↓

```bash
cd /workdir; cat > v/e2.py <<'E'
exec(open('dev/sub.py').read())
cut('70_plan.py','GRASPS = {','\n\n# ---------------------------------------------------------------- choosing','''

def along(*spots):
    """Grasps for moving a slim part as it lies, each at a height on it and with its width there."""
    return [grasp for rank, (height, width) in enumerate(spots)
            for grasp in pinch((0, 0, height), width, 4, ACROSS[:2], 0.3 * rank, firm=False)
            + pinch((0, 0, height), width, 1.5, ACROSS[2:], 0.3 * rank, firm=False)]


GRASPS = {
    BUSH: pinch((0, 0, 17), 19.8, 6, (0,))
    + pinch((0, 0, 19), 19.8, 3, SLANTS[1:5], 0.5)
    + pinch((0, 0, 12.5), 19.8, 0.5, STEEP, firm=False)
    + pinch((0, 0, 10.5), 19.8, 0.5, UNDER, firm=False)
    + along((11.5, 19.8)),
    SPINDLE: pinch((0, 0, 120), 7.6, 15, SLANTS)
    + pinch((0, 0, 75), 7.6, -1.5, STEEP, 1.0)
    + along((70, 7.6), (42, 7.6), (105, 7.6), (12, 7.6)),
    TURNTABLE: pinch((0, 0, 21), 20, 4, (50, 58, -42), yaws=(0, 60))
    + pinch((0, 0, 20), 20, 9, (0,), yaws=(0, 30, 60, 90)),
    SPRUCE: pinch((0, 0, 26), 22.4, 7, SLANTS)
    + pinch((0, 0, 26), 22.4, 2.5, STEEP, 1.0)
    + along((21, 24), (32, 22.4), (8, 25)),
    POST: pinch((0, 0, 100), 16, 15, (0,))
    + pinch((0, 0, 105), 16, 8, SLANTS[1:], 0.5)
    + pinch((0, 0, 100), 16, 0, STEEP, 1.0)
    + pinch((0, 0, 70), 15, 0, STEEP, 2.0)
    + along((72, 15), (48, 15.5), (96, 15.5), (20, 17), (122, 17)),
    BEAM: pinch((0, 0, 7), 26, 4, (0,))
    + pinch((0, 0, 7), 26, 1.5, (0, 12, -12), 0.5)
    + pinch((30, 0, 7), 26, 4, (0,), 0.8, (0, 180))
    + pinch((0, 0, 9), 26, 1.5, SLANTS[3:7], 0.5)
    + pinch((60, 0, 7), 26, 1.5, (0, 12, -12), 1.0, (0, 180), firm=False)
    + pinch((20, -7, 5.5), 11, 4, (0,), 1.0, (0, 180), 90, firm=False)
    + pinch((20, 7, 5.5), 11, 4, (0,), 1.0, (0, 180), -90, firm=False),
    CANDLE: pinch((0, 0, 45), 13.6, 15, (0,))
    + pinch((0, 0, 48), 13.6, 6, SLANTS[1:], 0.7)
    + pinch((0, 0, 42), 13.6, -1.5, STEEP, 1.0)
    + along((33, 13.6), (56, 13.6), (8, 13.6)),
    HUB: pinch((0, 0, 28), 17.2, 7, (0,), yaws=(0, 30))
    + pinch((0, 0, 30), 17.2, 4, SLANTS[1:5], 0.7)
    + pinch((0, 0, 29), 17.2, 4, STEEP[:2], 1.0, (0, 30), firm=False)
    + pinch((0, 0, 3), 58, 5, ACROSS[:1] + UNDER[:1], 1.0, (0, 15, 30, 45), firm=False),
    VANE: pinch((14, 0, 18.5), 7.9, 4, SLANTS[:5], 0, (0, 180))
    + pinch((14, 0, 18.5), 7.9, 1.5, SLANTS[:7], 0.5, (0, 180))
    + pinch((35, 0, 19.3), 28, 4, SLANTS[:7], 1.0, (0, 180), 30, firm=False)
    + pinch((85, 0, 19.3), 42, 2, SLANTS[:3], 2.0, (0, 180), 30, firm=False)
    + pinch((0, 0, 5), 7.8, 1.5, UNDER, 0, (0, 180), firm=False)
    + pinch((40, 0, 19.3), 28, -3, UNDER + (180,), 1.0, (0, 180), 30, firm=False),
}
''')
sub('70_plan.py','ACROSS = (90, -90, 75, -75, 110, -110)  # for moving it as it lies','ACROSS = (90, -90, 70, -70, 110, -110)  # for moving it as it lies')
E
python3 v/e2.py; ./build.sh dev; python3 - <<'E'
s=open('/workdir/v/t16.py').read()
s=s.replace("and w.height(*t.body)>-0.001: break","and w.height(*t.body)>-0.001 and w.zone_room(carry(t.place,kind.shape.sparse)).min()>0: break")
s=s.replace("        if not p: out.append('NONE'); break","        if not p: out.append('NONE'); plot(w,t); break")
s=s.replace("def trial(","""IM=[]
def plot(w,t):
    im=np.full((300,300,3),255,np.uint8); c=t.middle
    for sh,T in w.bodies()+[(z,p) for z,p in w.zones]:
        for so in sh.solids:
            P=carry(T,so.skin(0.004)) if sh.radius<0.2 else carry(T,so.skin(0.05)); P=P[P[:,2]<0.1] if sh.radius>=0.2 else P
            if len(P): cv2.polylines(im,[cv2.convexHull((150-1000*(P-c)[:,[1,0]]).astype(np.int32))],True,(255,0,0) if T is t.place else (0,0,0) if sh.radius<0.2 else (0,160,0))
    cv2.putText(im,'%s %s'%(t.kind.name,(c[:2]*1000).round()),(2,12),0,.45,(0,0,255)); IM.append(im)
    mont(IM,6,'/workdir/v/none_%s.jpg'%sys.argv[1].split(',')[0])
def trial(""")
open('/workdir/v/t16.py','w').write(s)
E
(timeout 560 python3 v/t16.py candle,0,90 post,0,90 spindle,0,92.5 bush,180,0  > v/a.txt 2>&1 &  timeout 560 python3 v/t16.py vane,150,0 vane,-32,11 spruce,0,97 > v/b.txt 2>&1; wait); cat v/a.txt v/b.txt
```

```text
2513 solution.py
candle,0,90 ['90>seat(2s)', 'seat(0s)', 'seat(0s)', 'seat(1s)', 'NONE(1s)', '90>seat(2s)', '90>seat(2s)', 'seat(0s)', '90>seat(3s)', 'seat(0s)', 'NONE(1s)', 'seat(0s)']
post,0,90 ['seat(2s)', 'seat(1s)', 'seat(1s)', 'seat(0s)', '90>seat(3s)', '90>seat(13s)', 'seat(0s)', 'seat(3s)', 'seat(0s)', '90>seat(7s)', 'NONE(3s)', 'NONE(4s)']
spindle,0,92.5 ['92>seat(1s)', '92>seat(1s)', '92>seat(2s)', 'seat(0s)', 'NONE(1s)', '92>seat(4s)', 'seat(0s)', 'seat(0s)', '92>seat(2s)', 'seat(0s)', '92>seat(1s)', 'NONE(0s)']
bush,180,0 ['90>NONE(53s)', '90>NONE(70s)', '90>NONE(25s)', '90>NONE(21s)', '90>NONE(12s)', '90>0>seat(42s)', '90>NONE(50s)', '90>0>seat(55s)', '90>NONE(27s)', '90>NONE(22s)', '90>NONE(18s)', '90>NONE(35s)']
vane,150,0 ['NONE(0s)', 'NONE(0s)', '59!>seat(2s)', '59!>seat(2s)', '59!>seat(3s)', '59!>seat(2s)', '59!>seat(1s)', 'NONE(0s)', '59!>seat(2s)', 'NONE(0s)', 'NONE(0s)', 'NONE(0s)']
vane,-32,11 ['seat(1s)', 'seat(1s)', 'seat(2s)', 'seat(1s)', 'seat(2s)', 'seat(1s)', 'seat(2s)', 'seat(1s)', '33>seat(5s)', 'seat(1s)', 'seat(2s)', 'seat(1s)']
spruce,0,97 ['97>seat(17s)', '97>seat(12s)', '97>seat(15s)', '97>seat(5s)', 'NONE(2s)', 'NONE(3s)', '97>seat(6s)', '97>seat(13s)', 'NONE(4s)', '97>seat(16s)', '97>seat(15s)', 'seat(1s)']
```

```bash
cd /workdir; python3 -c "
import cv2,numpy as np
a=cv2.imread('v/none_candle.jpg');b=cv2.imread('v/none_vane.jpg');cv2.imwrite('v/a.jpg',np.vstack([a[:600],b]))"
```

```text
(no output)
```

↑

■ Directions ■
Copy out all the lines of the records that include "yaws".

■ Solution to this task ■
    TURNTABLE: pinch((0, 0, 21), 20, 4, (50, 58, -42), yaws=(0, 60))
    + pinch((0, 0, 20), 20, 9, (0,), yaws=(0, 30, 60, 90)),
    HUB: pinch((0, 0, 28), 17.2, 7, (0,), yaws=(0, 30))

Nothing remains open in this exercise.